El año pasado hubo 2.200 casos, con una alta tasa de infestación en la ciudad que alcanzó el 34 %. La prevención depende mucho de la conciencia de la gente, en mantener limpio el propio patio y la propia casa para no permitir que se reproduzcan los mosquitos, que transmiten la enfermedad. También para el dengue ha sido hecho un trabajo de sensibilización y el índice de infestación larvaria actual es de 2,4 %, y, a este propósito, le agradezco a la parroquia porque, como escucho a menudo, siempre se compromete a hablar con los fieles sobre estos temas. Con la próxima temporada de las lluvias, sin embargo, el riesgo se presenta de nuevo y la combinación del dengue con el COVID, además, sería desastroso.

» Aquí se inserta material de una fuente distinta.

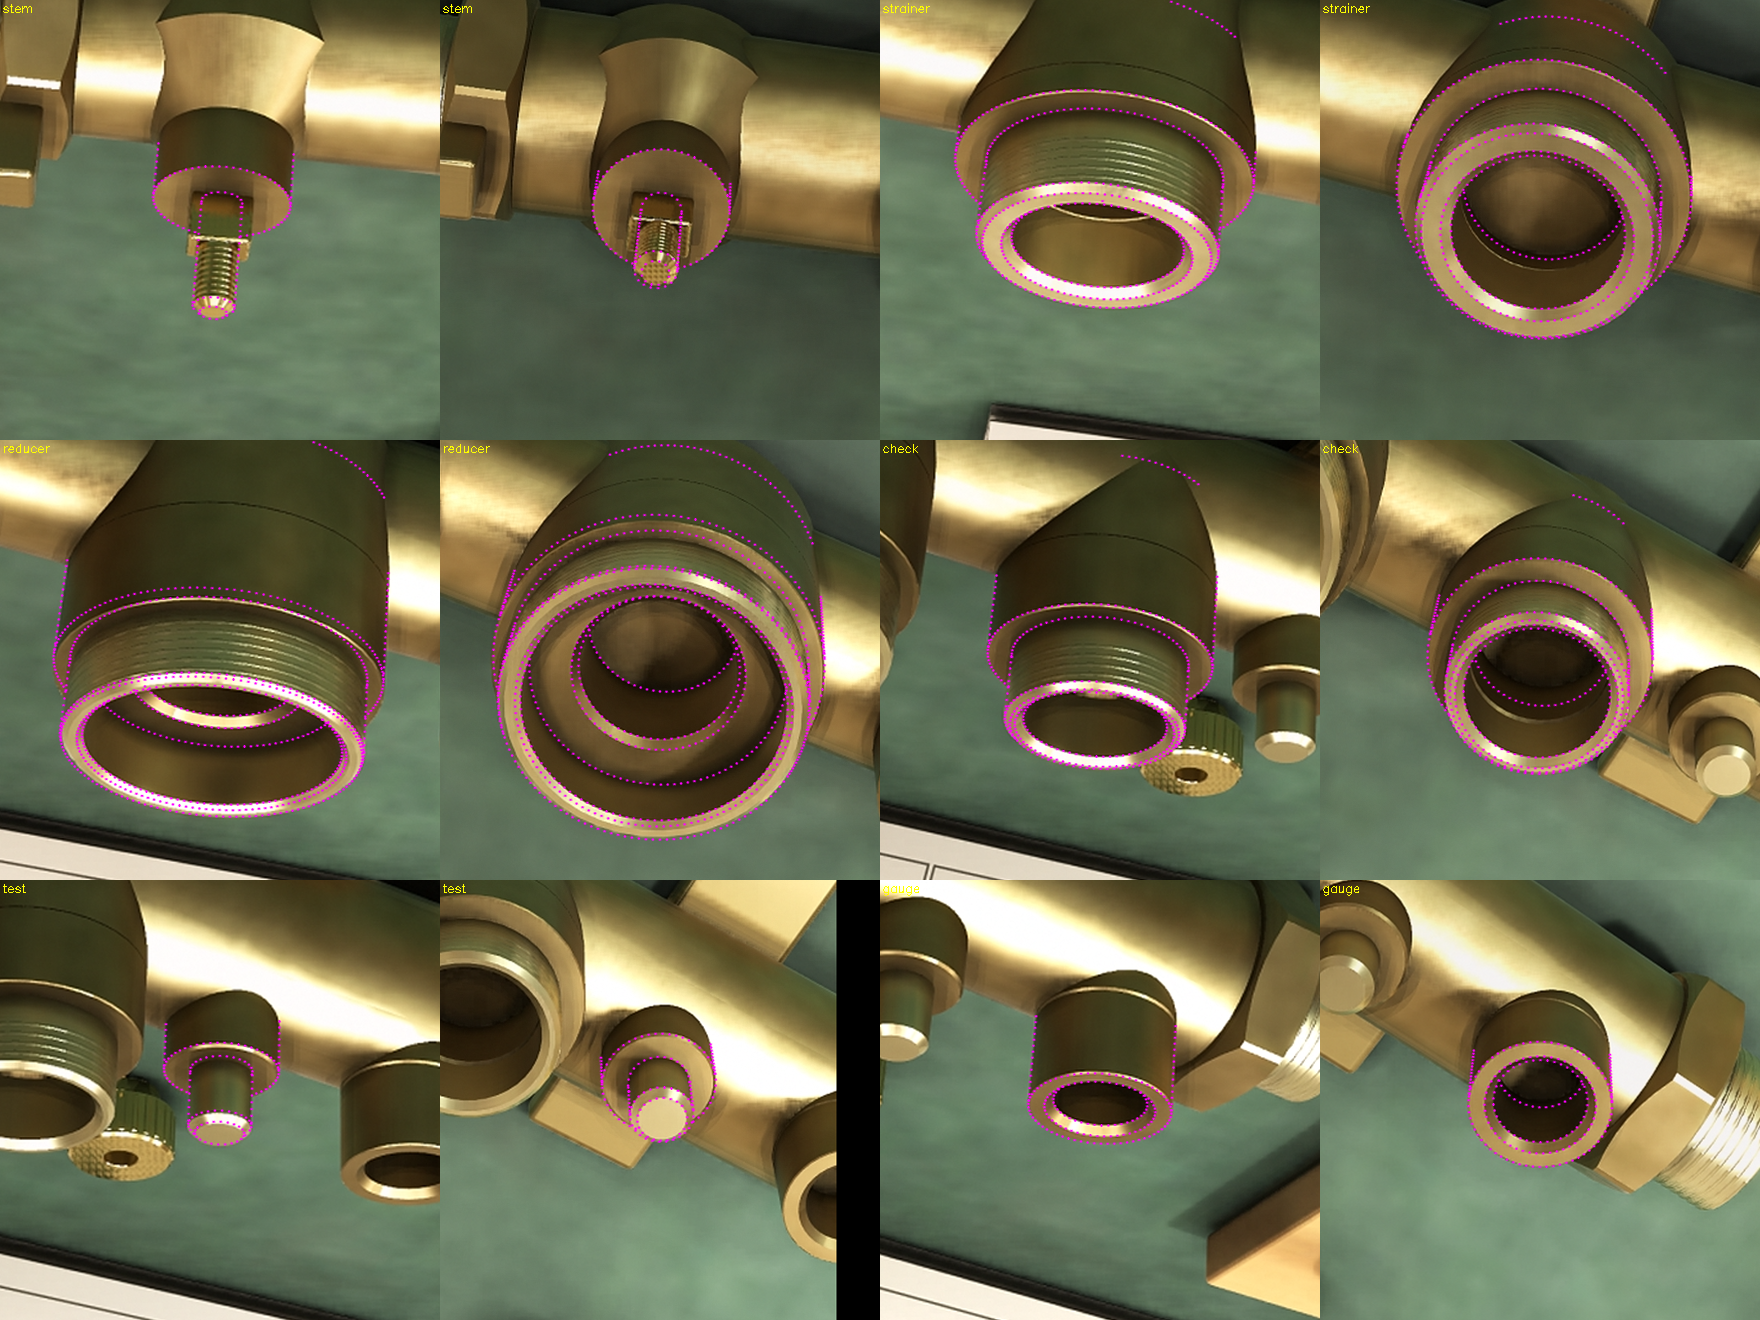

En ámbito de política de salud pública, la participación social es siempre necesaria, porque todos somos responsables de la salud nuestra y de los demás. En este sentido, otro factor que debe cambiar culturalmente atañe a la alimentación, de la que dependen enfermedades como la hipertensión y la diabetes, entre las más difundidas en el Paraguay, con una mortalidad muy alta. Cambiar la alimentación es una de las cosas más difíciles. Se necesita insistir sobre el cambio de los estilos de vida para el bien propio y de los demás.

En esto la parroquia puede ayudar mucho, sea en continuar la sensibilización que ya desarrolla tratando de estos temas con los fieles, sea en continuar con el sostén espiritual, muy importante para nosotros médicos y enfermeros, y por lo cual le agradecemos al equipo de la parroquia y al P. Emilio, también por los mensajes de apoyo que nos han dirigido, acordándose de nosotros, que, a veces con temor y miedo, continuábamos enfrentando la situación.